To reduce the SNR to an optimum level while maintaining scan efficiency, you can decrease the NEX (averages). NEX refers to the number of times each slice is acquired and averaged to improve the SNR. By decreasing the NEX, the SNR is reduced, which can be beneficial in situations where excessively high SNR is not necessary.

By reducing the NEX, you can also reduce the scan time since each acquisition takes less time. This can help improve patient comfort and throughput.

For example, let’s consider a brain scan with a field of view (FOV) of 200 x 200 mm, a slice thickness of 3 mm, a matrix size of 288 x 288, and an NEX of 2. If you decide to change the slice thickness to 5 mm, it is recommended to decrease the NEX to 1 to achieve an optimal balance of SNR and scan efficiency.

SLICE THICKNESS 3MM

slice thickness 3mm SNR high image

NEX 2

SLICE THICKNESS 5MM ​

slice thickness 5mm SNR high image

NEX 1

Slice thickness and FOV (field of view)

The slice thickness and FOV (field of view) in MRI are interconnected and can be adjusted to optimize the SNR (Signal-to-Noise Ratio), spatial resolution, and image quality. By modifying these parameters, you can achieve an optimal balance between them.

Increasing the slice thickness in MRI tends to improve the SNR since the signal is acquired over a larger volume. This can be advantageous when higher SNR is desired for diagnostic purposes. However, larger slice thickness may result in reduced spatial resolution and increased partial volume effect.

To reduce the SNR to an optimum level while improving spatial resolution, you can decrease the FOV. The FOV refers to the physical size of the imaging area covered by the MRI scan.

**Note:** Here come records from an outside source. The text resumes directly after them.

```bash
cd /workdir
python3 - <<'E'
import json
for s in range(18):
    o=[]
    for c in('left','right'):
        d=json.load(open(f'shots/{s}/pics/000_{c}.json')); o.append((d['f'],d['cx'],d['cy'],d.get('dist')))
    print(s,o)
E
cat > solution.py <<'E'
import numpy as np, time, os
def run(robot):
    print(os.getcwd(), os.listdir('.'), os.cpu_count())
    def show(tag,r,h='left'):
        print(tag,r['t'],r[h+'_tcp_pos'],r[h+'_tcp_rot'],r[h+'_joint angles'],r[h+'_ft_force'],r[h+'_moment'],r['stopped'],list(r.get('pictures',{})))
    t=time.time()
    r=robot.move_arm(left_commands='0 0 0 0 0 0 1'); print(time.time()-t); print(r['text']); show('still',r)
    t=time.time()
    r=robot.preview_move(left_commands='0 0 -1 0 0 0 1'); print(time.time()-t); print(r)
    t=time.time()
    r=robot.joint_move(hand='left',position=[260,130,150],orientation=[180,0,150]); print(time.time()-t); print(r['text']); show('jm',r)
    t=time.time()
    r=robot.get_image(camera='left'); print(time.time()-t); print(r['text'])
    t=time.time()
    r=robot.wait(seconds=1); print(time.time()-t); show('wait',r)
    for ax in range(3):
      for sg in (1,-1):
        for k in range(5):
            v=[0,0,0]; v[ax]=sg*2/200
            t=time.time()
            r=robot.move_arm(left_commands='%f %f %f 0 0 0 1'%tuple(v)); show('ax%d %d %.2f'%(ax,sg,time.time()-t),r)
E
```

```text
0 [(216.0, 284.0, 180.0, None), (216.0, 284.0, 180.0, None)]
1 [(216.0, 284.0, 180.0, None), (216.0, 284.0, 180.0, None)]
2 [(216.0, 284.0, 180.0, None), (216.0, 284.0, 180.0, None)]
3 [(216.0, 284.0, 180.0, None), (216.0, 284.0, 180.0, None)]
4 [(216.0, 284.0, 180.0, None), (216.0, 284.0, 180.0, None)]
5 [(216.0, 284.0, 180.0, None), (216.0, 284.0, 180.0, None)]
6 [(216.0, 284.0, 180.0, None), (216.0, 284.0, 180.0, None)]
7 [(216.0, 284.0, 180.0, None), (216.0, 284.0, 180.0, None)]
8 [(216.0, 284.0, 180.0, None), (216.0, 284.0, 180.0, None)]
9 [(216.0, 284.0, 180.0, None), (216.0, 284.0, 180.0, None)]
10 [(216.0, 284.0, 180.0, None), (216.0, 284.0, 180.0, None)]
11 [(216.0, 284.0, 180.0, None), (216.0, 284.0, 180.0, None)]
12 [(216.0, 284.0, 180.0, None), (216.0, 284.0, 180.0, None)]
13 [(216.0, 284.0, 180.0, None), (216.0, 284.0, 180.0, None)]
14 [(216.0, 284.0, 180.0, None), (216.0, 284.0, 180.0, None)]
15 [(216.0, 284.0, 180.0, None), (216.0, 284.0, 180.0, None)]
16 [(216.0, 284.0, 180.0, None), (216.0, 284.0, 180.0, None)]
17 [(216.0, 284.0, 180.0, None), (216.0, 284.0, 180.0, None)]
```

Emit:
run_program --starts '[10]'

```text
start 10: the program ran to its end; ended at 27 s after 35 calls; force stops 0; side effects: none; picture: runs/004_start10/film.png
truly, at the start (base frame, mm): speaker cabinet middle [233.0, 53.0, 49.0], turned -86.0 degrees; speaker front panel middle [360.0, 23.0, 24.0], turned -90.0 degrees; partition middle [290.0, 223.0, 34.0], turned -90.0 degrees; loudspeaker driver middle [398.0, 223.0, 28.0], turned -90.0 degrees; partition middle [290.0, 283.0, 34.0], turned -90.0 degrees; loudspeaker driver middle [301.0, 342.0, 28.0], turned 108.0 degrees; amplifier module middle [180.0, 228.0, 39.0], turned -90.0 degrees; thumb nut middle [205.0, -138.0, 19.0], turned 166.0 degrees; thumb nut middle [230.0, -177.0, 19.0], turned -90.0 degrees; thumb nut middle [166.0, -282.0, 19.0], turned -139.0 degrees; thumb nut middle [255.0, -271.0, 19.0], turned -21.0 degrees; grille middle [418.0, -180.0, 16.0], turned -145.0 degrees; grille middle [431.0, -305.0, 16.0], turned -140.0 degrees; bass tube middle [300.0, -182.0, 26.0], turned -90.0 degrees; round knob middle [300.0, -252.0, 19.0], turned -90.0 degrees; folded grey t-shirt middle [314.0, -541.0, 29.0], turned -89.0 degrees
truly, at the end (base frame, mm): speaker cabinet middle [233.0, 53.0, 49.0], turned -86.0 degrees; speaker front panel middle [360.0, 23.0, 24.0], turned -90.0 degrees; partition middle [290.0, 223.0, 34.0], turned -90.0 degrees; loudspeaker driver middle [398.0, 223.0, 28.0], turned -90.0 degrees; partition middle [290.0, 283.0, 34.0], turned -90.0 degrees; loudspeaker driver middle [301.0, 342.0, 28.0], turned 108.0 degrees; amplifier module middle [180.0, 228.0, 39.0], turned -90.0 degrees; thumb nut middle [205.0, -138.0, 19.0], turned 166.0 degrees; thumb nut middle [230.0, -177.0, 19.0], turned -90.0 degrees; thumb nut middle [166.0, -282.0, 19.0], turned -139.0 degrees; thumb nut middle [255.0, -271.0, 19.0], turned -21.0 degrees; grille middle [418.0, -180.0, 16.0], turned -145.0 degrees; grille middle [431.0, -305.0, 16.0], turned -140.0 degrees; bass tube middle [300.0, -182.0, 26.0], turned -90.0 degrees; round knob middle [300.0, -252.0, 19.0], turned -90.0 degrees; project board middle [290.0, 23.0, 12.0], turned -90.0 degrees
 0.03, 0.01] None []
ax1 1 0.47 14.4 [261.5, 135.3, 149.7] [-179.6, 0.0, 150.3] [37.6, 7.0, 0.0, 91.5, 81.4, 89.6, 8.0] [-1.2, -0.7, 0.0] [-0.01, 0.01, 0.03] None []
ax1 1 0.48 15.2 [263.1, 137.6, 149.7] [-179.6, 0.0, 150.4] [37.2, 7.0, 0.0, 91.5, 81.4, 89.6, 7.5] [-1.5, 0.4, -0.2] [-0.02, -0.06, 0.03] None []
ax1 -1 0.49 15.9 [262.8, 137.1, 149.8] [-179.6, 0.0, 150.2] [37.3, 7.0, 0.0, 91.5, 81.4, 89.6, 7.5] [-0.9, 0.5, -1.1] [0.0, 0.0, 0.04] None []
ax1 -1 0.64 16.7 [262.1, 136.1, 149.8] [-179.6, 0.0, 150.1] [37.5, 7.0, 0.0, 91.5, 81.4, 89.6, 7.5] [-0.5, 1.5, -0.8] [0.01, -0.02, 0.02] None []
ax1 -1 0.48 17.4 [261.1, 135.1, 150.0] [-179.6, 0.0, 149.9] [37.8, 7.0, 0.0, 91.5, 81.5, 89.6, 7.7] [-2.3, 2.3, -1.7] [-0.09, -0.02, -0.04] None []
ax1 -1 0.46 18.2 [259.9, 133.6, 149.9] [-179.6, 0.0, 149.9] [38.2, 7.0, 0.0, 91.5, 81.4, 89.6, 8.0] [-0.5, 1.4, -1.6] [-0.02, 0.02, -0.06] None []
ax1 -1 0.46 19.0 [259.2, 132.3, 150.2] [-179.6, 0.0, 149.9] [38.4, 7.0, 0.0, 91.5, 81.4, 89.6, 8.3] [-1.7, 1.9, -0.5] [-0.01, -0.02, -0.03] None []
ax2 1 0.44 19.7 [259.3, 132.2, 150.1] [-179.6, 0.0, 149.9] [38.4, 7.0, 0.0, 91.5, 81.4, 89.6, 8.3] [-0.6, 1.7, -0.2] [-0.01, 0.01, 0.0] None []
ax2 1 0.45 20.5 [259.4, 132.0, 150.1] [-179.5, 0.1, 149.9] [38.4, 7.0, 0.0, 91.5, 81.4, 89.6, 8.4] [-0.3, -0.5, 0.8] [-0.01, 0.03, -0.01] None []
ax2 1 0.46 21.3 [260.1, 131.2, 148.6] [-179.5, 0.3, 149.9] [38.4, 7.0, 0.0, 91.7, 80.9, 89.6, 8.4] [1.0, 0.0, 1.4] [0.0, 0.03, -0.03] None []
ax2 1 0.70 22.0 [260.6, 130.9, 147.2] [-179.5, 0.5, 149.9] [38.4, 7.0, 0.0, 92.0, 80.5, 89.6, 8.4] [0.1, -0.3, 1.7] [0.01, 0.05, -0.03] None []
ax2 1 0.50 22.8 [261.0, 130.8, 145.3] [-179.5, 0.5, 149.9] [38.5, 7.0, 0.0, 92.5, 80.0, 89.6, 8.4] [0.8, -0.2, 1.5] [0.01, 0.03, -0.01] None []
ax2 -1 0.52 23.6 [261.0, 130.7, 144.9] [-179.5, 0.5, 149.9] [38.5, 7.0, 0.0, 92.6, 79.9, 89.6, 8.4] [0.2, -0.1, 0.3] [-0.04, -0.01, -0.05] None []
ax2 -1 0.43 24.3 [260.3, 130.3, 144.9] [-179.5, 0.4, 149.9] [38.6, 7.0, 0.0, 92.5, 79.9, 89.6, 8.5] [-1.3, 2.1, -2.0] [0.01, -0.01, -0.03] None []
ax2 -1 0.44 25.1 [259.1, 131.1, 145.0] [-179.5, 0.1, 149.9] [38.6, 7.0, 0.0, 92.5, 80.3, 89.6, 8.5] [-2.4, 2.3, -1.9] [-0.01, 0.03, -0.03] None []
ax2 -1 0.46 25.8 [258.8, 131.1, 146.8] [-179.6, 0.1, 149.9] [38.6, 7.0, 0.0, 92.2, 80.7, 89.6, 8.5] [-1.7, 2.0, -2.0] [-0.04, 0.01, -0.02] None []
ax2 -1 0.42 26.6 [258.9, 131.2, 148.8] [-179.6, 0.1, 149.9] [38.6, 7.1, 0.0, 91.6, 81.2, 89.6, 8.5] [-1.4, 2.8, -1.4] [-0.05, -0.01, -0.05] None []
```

By reducing the FOV, the voxel size is reduced, which can enhance spatial resolution and minimize the partial volume effect.

For example, let’s consider a brain scan with an initial FOV of 250 x 250 mm, a slice thickness of 3 mm, and a matrix size of 288 x 288. If you decide to change the slice thickness to 5 mm, it is recommended to decrease the FOV to 200 x 200 mm to achieve an optimal balance of SNR and spatial resolution.

SLICE THICKNESS 3MM

FOV 200mm

FOV 250MM

SLICE THICKNESS 5MM ​

FOV 250mm

FOV 200MM

References

  • Vlaardingerbroek, M. T., den Harder, J., van der Jagt, P. K. N., Bovée, W. M. J., Kouwenhoven, M., & Webb, A. G. (2008). On the effect of slice thickness on susceptibility contrast imaging. Magnetic Resonance in Medicine, 60(2), 352–358.
  • Reiser, M. F., & Semmler, W. (Eds.). (2007). Magnetic Resonance Tomography. Springer Science & Business Media.
  • Haacke, E. M., Brown, R. W., Thompson, M. R., & Venkatesan, R. (2014). Magnetic resonance imaging: Physical principles and sequence design. John Wiley & Sons.
  • Pipe, J. G., & Menon, P. (1999). Sampling density compensation in MRI: Rationale and an iterative numerical solution. Magnetic Resonance in Medicine, 41(1), 179-186.
  • Walsh, D. O., Gmitro, A. F., & Marcellin, M. W. (2000). Adaptive reconstruction of phased array MR imagery. Magnetic Resonance in Medicine, 43(5), 682-690.
  • Lustig, M., Donoho, D., & Pauly, J. M. (2007). Sparse MRI: The application of compressed sensing for rapid MR imaging. Magnetic Resonance in Medicine, 58(6), 1182-1195.
  • Truong, T. K., Chen, F., Kim, S. E., & Chang, G. J. (2017). Reducing patient motion in functional MRI using discrete affine transform estimation. Magnetic Resonance in Medicine, 77(5), 1897-1905.
  • Nishimura, D. G. (2010). Principles of magnetic resonance imaging: Physics concepts, pulse sequences, & biomedical applications. Stanford University.